I may be writing more articles on this subject because there are so many facets to living sustainably in which, though it may seem we are giving up something we need, we are actually enriching our lives. I invite others at DR to write their own articles for the blog telling of the ways in which living more simply and more sustainably can make our lives richer while at the same time reduce our impact on the planet.
Many people these days would have a hard time imagining life without refrigeration. No doubt refrigerators can be extremely useful, but somehow people managed, and even thrived, without them in the past. Over the past century, our food systems have come to rely more and more on refrigeration for preserving food, while many long-practiced traditions of food preservation have faded from our culture. Because refrigerated food can be shipped across the world and has made food production on an industrial scale easier, it has contributed to a steep decline in the diversity of unique local foods. With this loss of diversity has come a decline in flavor and nutrition. As well, modern chemical engineering has produced food additives to take the place of old methods of preservation, all part of an effort to extend the shelf life of industrially produced processed foods. Since refrigeration consumes a huge amount of energy, this trend has led to a bigger environmental footprint for our foods.
While reading my home cheesemaking book recently, I was intrigued by a recipe for a sheep’s milk cheese called Tomme d’Arles, which is a perfect example of an incredibly creative food designed by the need to preserve milk abundant during part of the year for times when milk was not available.
For Tomme d’Arles, lambs were raised on spring milk until they were sent to market in late spring, after which the cheese was made from the milk of still lactating ewes. The cheese was salted, dried, and stored in jute sacks. When you wanted to eat the cheese, you rehydrated it in a marinade of local brandy and bay leaves, then aged it in a cellar for 2-3 weeks before eating. Though the cellar is akin to a refrigerator, it uses the natural temperature of the earth to keep the cheese cool while allowing for the growth of microorganisms that add flavor to it. This cheese’s unique combination of flavors is the result of a cheesemaking practice that in no way requires refrigeration.
I mention Tomme d’Arles because it is an example of how great things can come from trying to accomplish a goal (preserving milk) without the use of fossil fuel or massive energy inputs. Those who invented this cheese, and the many thousands of cheeses in the world, were not consciously avoiding using refrigeration, because it was never available to them. But they were still able to accomplish the same goal, and in the end made a unique product that never would have come about had they been using refrigeration to preserve their milk.
Last year the Milkweed Mercantile hosted a workshop on fermented foods taught by Sandor Katz, author of Wild Fermentation. Attendees, me included, learned about how people extended the life of vegetables, fruit, meat and dairy products without the use of strange chemicals or artificial refrigeration. One of the great things about natural methods of food preservation is that they allow us to make the most of our local foods. Instead of eating “fresh” produce or animal products grown out of season and shipped from across the world, we can eat our own local foods preserved as pickles, salted or smoked, or turned into dairy and meat products.

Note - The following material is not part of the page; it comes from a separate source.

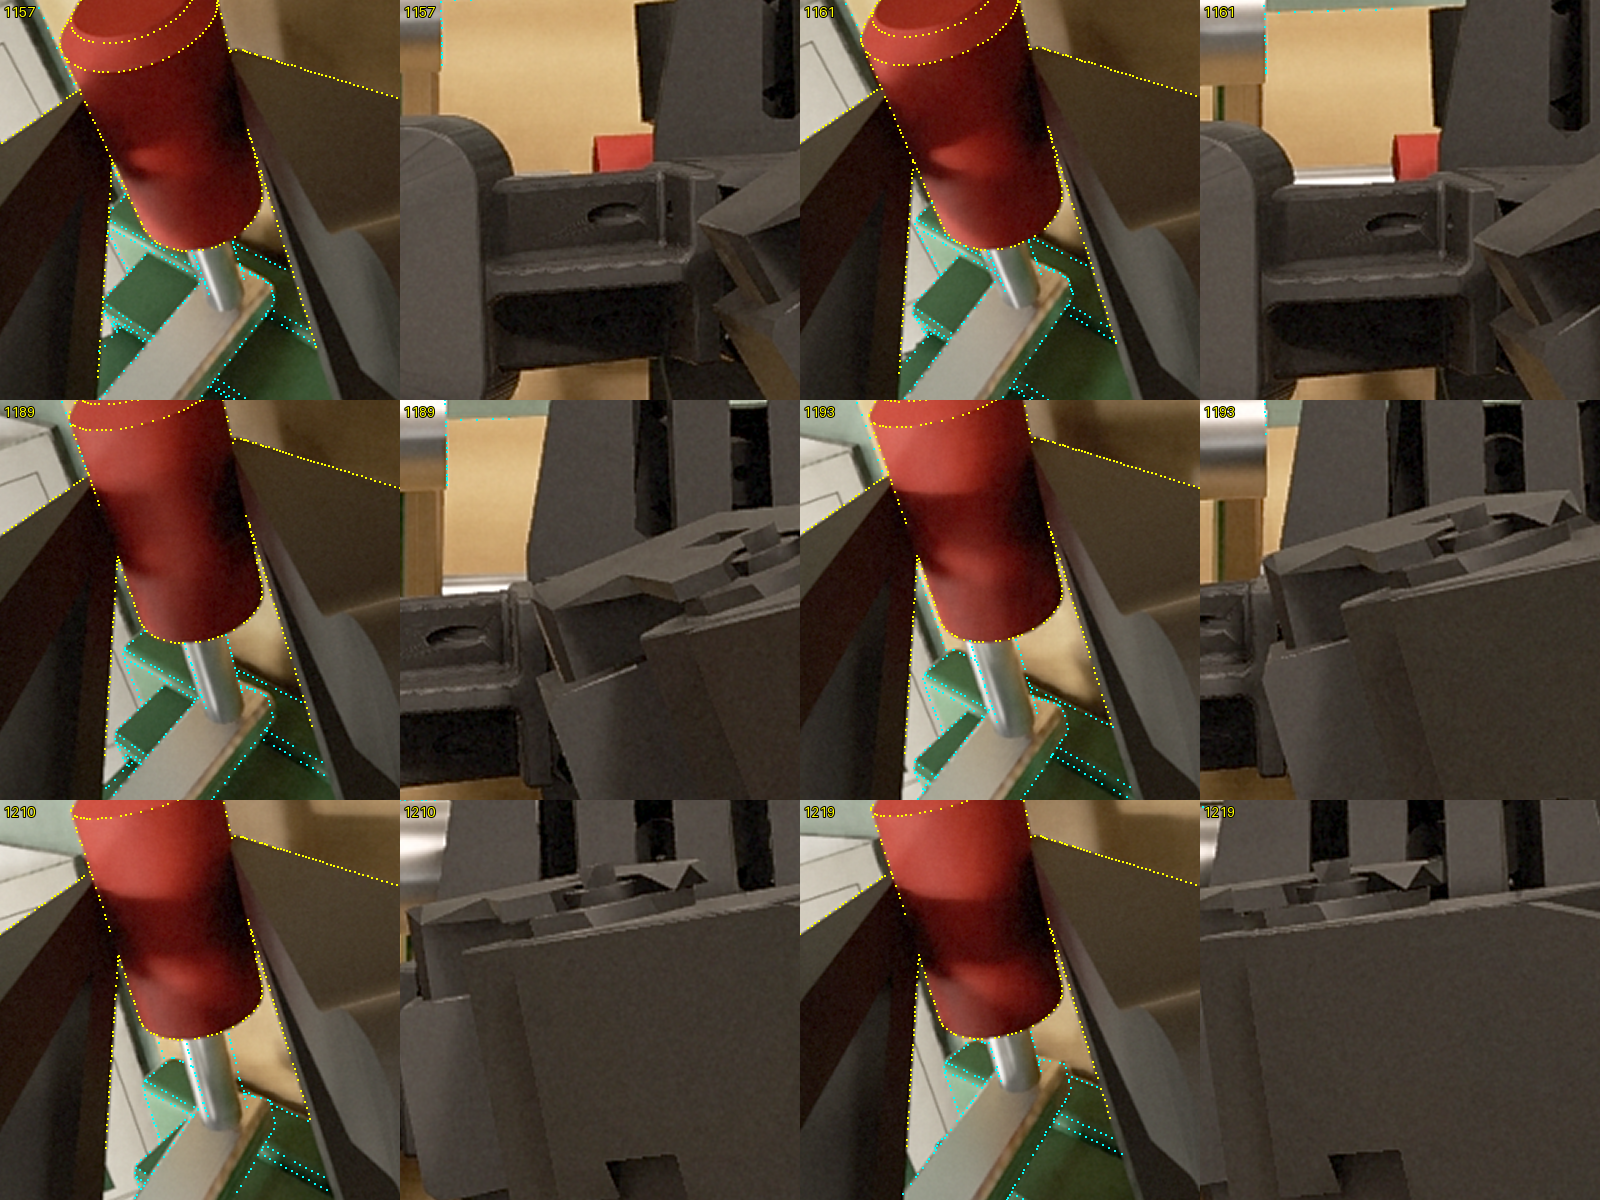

This fall I had an abundance of tatsoi, a mustard green, and to preserve it this winter, I’ve fermented it naturally in a brine (salt) solution with garlic, onions, and hot peppers. You just throw all the ingredients in a crock, or in this case a bucket, and let it sit in a cool place. No starter culture is needed as the pickle is fermented by local bacteria. This common Korean pickle, kimchi, is a traditional way of preserving fish (normally an ingredient), but it also uses Chinese cabbages and radishes. It is ready to eat in as little as 3 days, but can be stored in a crock in a root cellar for months. According to my pickling book, kimchi pickles produce bacteriocins, antibiotics that can target harmful bacteria such as listeria and botulism.
To learn more about unique regional sustainable foods and food politics, I recommend BBC Radio’s Food Programme podcast. Every time they talk about food, it is with an eye to producing it sustainably. Though it is about British food, it is still relevant and inspiring in the US.